Tax rates stay the same--protest tax hikes. The health insurance industry is screwing you, remember that government bureacracy is what you've grown up to be afraid of. In a world in which religious belief in a personal, moral God demands more of one's faith, fear science as a threat, focus in on abortion, while the issue of war is not questionned, because war is always against those who believe dirferently or are of a different color. God Bless America (and devil take the hindmost for everyone else).
Malcolm X said it best--bamboozled.
When you think about it, this is as if Americans are sending welfare checks to Europeans. It should be portrayed that way during election campaigns.

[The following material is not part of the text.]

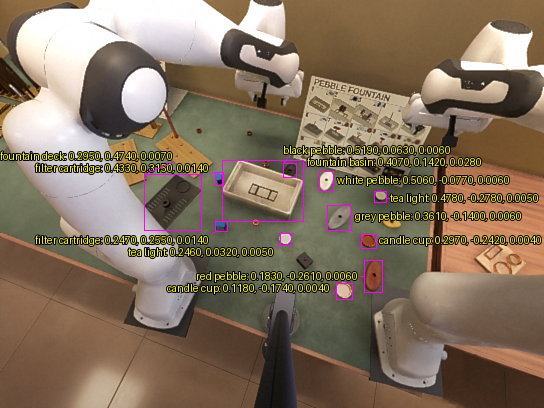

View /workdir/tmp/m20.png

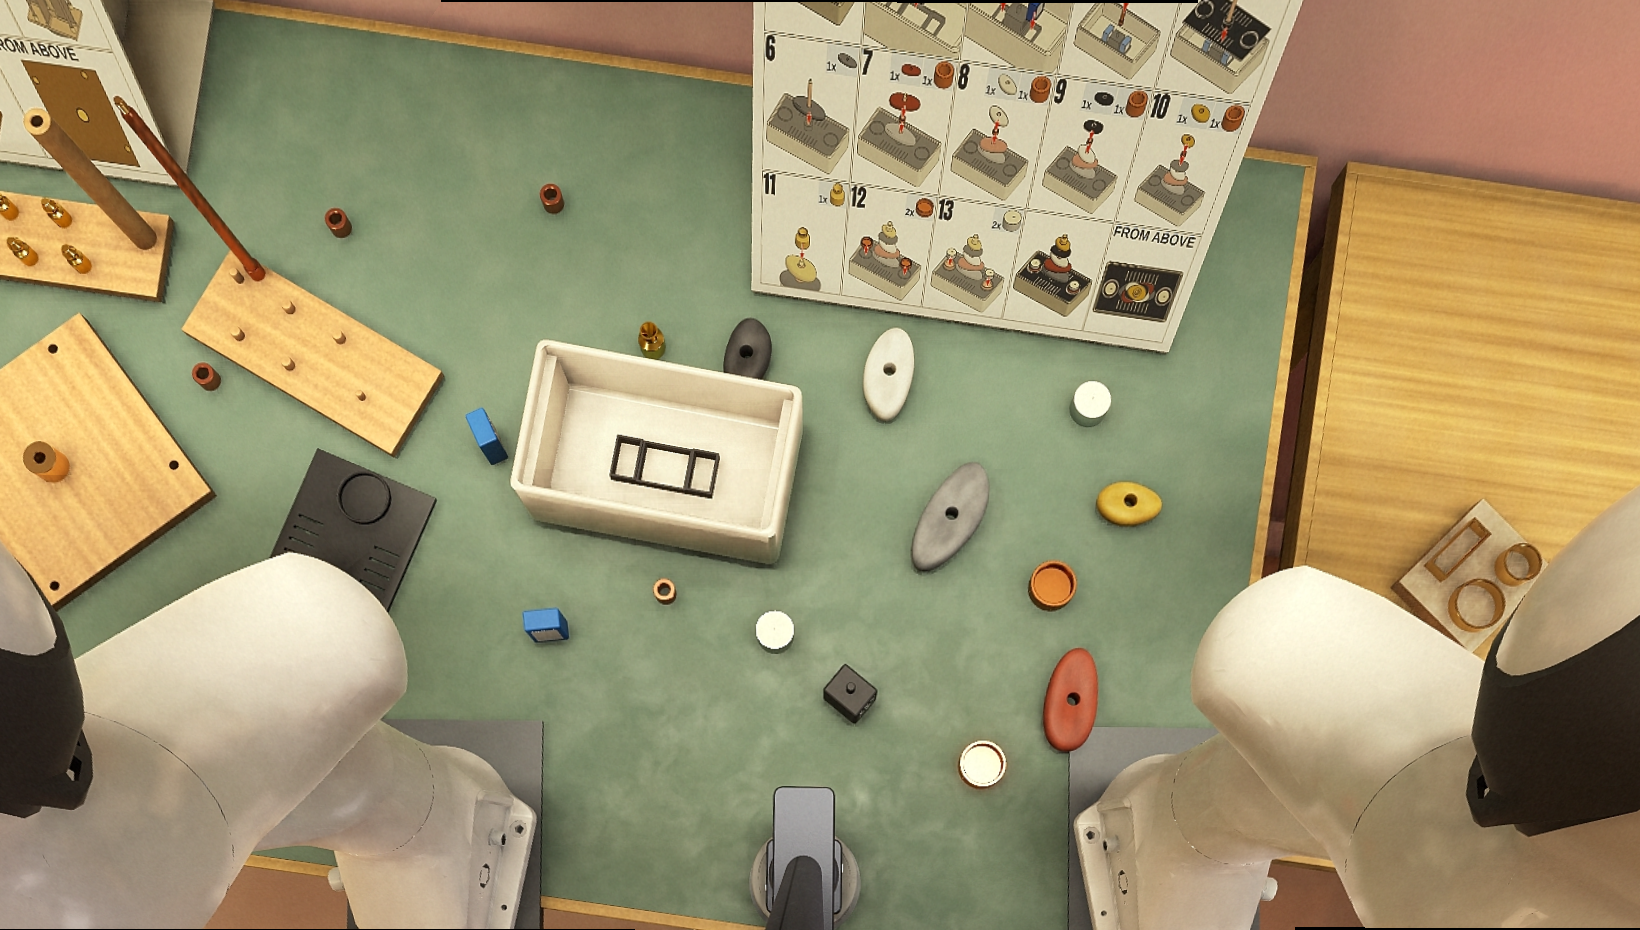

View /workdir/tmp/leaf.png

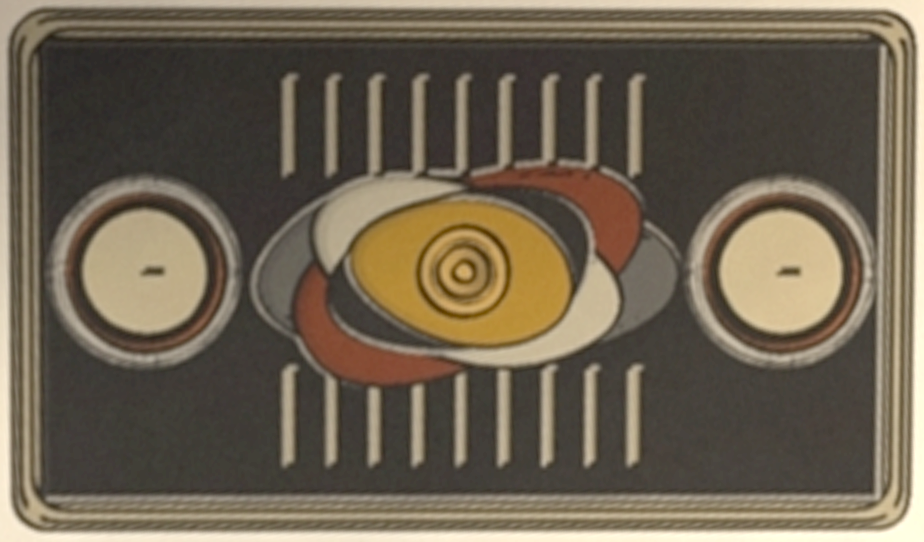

If we're talking about the US as the geographical area it now encompasses, it was also Spanish-speaking from the very beginning (before it was English-speaking in fact), not to mention the strong, active Native American resistance - strong enough to be a real and present threat to the state - well into the 19th century. What I mean is that it's not just a black/white thing, and I'd lay down money that this grassroots fear and anxiety Buchanan is drawing on springs as much from Latinos and other ethnic groups extending into areas of the country that had been white strongholds as from the election of President Obama. I have deep respect for the history of black Americans, and obviously we wouldn't be half the country we are without their contributions, but the picture is more complicated now (in fact always has been), it has more shades and more voices. If we don't move beyond seeing everything in terms of black and white we're just as stuck in the past as Buchanan and his blind followers.

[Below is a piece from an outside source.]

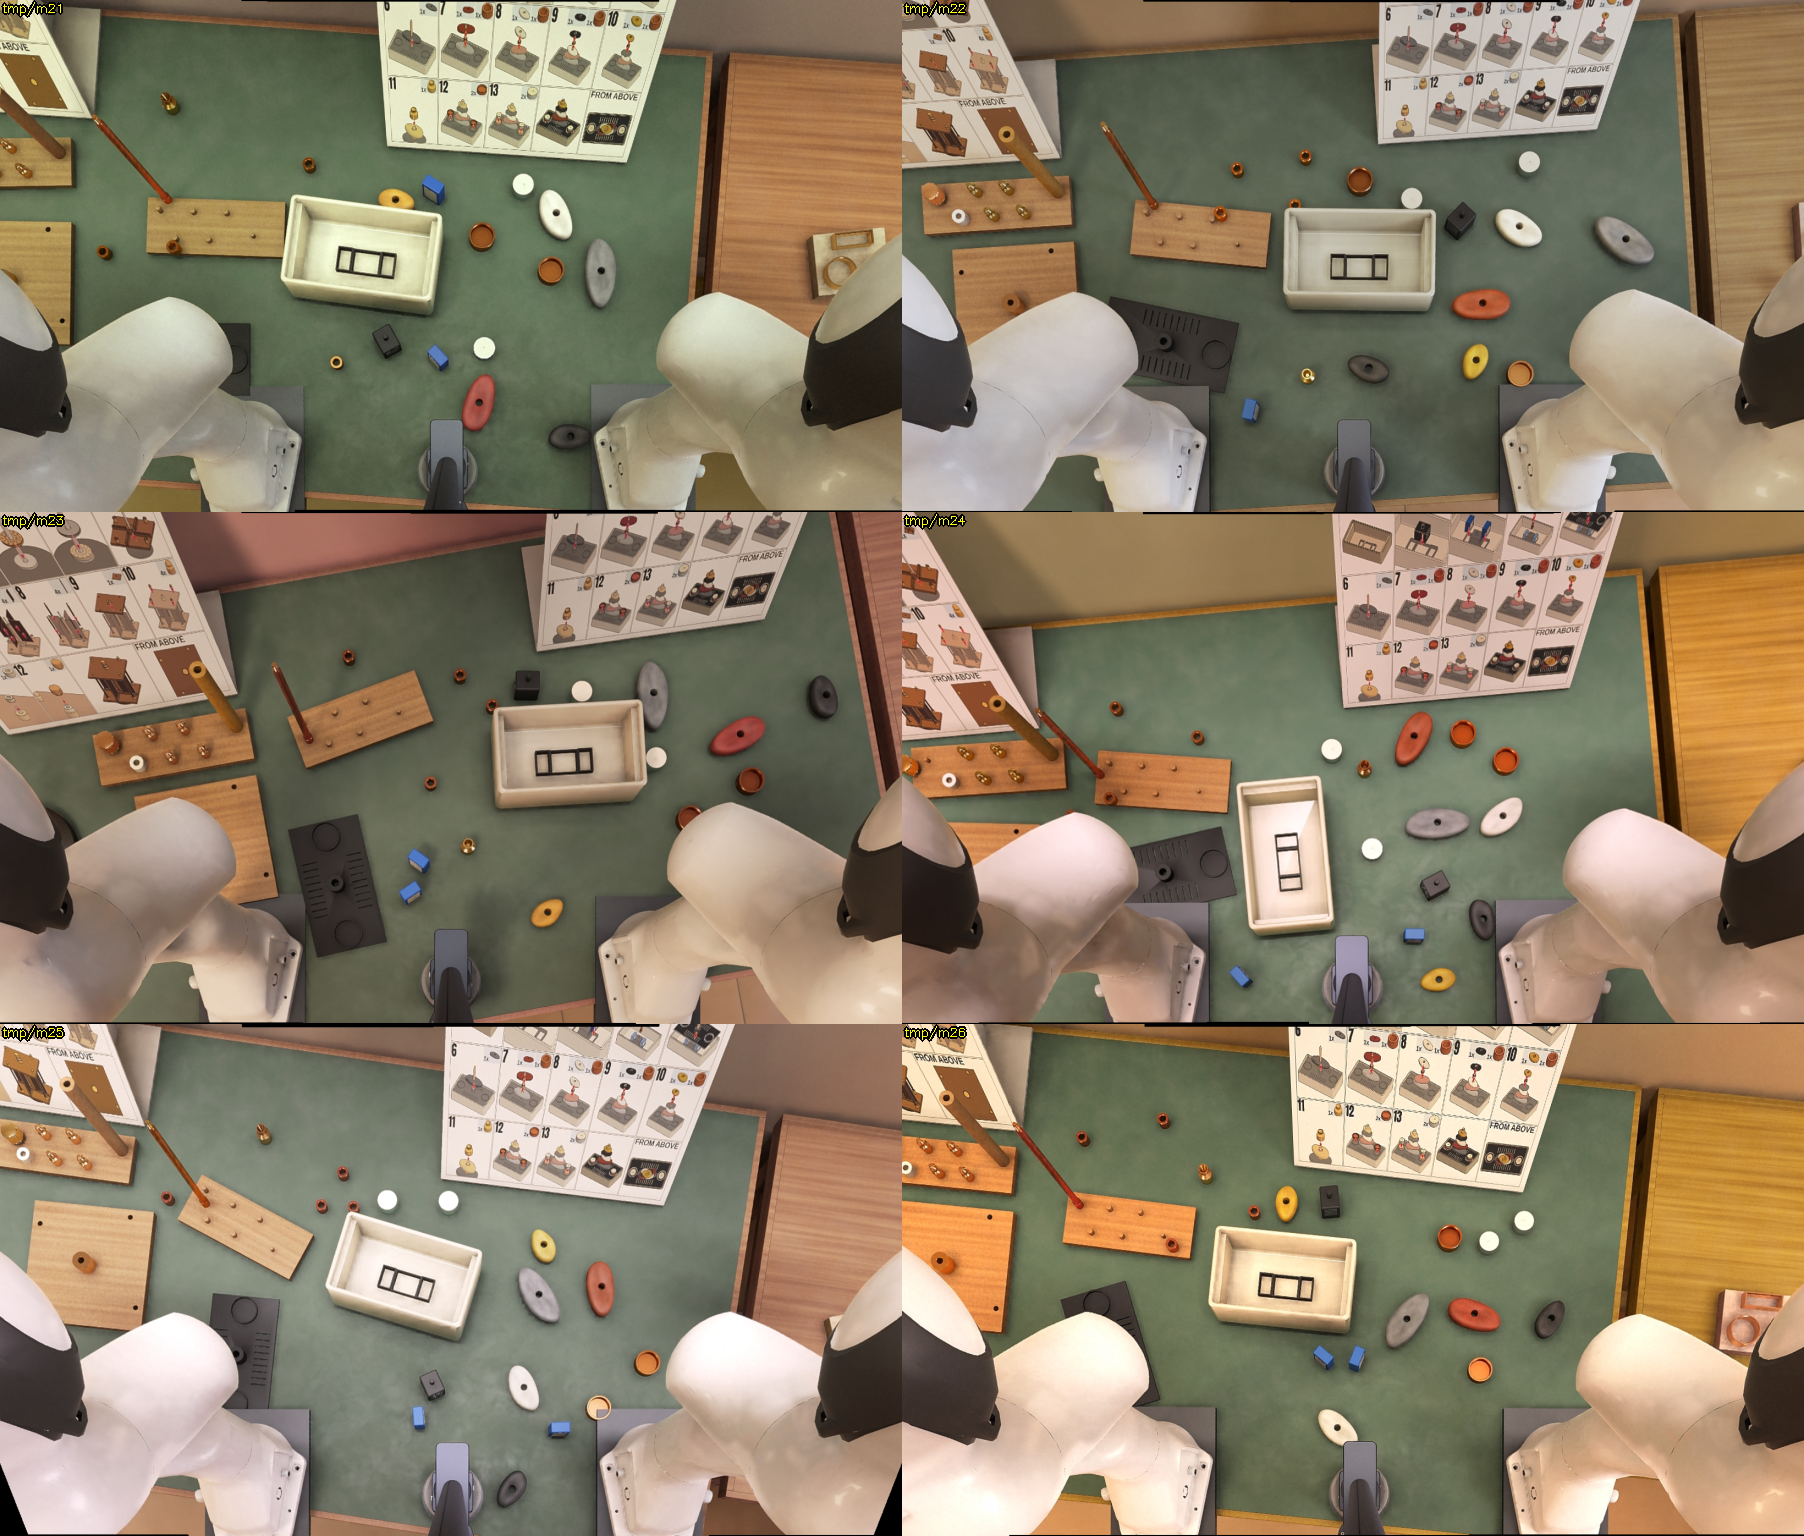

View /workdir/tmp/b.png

Um, did any of you actually READ Pat Buchanan's article? It is difficult to take issue with his specific points, the main one of which is how intolerant of dissent we have become as a culture now that the past establishment is now the minority dissenters. Where we once rationalized the burning of neighborhoods by people with legitimate beefs, we now cannot tolerate a military man taking an oath to resist an order to round up his fellow citizens. That is all Pat is saying.